Turraeanthus africanus is a species of plant in the family Meliaceae, also known by the common names avodiré, apeya, engan, agbe, lusamba, wansenwa, African satinwood, and African white mahogany.

==Nomenclature==
Although the species epithet given by François Pellegrin in the first publication is africana, it should be amended into masculine form, i.e. africanus per the ICN (ed. 2017, Art. 62.2 (c)): "Compounds ending in ‑ceras, ‑dendron, ‑nema, ‑stigma, ‑stoma, and other neuter words, are neuter. An exception is made for names ending in ‑anthos (or ‑anthus), ‑chilos (‑chilus or ‑cheilos), and ‑phykos (‑phycos or ‑phycus), which ought to be neuter, because that is the gender of the Greek words άνθος, anthos, χείλος, cheilos, and φύκος, phykos, but are treated as masculine in accordance with tradition."

==Description==
The species is found in Angola, Benin, Cameroon, the Democratic Republic of the Congo, Ivory Coast, Equatorial Guinea, Ghana, Nigeria, Sierra Leone, and Uganda. The genus name is derived from the botanist Turra (1607–1688) of Padua, Italy and anthos, a Greek word meaning flower.

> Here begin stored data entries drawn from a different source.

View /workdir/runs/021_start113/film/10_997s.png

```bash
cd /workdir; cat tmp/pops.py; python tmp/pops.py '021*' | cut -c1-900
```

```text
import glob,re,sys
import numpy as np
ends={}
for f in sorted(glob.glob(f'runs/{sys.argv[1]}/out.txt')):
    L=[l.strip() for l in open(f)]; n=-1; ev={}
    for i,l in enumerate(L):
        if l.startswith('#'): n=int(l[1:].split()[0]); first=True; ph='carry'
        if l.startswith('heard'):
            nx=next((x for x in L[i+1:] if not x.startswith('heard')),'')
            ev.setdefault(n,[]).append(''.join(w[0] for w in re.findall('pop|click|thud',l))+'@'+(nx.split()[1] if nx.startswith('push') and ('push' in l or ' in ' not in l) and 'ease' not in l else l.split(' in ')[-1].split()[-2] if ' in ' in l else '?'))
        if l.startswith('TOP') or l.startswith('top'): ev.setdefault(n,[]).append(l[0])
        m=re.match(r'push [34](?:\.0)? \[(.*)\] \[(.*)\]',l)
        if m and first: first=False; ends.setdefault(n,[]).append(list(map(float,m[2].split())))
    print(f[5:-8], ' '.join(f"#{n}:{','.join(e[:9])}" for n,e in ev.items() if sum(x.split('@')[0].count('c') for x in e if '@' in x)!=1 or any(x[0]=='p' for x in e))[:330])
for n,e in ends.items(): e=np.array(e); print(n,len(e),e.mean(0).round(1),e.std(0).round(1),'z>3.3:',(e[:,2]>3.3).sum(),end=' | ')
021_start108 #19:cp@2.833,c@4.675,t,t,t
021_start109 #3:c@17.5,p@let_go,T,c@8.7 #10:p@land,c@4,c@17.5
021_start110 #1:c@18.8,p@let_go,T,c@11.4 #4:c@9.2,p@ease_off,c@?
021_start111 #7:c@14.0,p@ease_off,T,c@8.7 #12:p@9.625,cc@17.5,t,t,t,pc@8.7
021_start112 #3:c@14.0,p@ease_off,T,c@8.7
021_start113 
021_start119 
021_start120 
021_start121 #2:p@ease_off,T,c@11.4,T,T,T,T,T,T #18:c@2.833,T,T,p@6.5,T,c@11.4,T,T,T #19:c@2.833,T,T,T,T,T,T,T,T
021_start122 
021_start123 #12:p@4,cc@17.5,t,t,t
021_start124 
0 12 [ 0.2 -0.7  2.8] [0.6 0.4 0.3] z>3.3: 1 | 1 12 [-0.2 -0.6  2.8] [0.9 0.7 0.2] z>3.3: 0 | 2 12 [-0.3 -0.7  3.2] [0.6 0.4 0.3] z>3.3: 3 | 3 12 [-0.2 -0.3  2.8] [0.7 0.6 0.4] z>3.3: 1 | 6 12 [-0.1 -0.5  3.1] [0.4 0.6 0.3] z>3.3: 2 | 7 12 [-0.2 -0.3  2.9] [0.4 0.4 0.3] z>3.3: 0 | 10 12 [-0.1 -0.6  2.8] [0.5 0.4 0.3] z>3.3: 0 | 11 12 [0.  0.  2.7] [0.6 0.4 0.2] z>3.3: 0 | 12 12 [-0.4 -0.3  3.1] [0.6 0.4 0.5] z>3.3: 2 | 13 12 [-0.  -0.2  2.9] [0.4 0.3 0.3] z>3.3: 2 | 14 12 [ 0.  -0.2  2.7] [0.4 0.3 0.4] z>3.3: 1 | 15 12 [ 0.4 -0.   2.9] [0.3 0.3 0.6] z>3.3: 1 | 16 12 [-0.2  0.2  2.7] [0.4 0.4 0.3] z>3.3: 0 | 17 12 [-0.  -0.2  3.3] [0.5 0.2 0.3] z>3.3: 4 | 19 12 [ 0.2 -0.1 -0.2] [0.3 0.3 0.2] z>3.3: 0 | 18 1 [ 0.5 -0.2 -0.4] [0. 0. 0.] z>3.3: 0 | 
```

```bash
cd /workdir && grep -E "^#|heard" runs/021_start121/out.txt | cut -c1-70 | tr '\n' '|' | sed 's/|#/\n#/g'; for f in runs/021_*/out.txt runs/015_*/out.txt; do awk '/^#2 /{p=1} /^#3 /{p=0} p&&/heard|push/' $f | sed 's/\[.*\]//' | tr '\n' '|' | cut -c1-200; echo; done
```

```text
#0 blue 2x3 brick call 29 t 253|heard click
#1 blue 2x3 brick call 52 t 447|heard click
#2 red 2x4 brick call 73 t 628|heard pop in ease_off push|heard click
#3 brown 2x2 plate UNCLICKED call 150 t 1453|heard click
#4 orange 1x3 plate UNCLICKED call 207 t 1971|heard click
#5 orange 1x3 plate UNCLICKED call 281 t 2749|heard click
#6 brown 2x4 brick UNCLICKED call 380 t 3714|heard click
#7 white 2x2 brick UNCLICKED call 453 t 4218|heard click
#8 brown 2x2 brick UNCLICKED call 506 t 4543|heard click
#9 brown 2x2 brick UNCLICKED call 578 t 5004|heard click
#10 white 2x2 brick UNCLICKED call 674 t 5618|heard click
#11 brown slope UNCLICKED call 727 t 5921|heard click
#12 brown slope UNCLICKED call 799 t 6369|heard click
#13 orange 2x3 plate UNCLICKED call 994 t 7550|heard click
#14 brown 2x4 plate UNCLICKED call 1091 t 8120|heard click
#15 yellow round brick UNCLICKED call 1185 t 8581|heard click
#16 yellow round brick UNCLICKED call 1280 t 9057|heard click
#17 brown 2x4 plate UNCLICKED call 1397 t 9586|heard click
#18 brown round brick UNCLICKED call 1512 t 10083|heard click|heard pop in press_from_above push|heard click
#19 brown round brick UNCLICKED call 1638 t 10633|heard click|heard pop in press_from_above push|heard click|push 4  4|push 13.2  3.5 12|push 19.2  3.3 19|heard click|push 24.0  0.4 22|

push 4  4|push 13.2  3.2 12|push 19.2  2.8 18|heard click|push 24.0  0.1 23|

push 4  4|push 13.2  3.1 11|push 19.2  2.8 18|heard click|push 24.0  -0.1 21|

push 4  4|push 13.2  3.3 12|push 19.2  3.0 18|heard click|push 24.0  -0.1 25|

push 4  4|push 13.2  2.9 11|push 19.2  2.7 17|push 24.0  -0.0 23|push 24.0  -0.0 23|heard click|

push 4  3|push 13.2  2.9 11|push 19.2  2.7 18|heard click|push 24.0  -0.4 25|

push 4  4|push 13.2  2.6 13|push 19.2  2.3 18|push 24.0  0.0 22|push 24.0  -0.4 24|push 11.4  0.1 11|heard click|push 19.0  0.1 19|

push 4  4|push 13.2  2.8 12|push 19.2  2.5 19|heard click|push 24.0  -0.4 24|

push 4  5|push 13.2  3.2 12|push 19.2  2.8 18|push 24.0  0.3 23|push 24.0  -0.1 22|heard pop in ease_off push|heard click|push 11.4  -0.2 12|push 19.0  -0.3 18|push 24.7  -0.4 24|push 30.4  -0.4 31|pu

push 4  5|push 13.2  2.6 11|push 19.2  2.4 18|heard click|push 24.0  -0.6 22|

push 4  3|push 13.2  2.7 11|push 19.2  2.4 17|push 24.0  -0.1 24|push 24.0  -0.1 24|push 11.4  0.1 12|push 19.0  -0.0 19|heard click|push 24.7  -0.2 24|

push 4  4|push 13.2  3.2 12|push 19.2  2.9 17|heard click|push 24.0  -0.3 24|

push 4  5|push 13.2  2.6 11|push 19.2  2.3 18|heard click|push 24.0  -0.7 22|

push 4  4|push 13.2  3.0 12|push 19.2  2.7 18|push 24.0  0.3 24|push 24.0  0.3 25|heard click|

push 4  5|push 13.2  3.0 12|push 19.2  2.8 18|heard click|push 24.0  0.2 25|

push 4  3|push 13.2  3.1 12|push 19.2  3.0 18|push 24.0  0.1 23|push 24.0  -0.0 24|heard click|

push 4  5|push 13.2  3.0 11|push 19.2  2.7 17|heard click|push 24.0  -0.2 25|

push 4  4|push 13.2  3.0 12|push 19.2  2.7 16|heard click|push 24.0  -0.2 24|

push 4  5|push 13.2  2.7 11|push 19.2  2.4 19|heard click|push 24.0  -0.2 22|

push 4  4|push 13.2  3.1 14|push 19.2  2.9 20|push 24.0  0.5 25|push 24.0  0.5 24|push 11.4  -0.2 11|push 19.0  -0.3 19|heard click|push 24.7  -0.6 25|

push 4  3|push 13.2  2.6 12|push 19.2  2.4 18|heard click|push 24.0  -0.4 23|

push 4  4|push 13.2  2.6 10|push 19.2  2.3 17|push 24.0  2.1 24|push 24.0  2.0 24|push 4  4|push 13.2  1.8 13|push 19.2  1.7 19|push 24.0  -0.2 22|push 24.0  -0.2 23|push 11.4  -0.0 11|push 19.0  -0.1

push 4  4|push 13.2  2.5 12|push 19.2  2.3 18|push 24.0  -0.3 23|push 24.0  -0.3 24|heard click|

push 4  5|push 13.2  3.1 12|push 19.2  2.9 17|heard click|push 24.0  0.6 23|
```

Turraeanthus africanus is described as a tree of the rain forest, typically 115 ft, and having a trunk diameter of 2 to 3 ft. The wood of this tree has a specific gravity of 0.48. It is commonly creamy white or pale yellow but will darken upon exposure to ultra-violet light to a golden yellow color. It has an interlocked wood grain producing various figures: striped, curly, or mottled.

==Uses==
Avodire wood has long been valued in furniture for its naturally lustrous surface, which has led to the name African Satinwood. Commonly, the highly figured wood is used for veneers in panelling and marquetry.

A preparation from the bark of this plant is used by Baka people in southeastern Cameroon to stun fish.

==Conservation==
It listed on the IUCN Red List as vulnerable, and is threatened by habitat loss.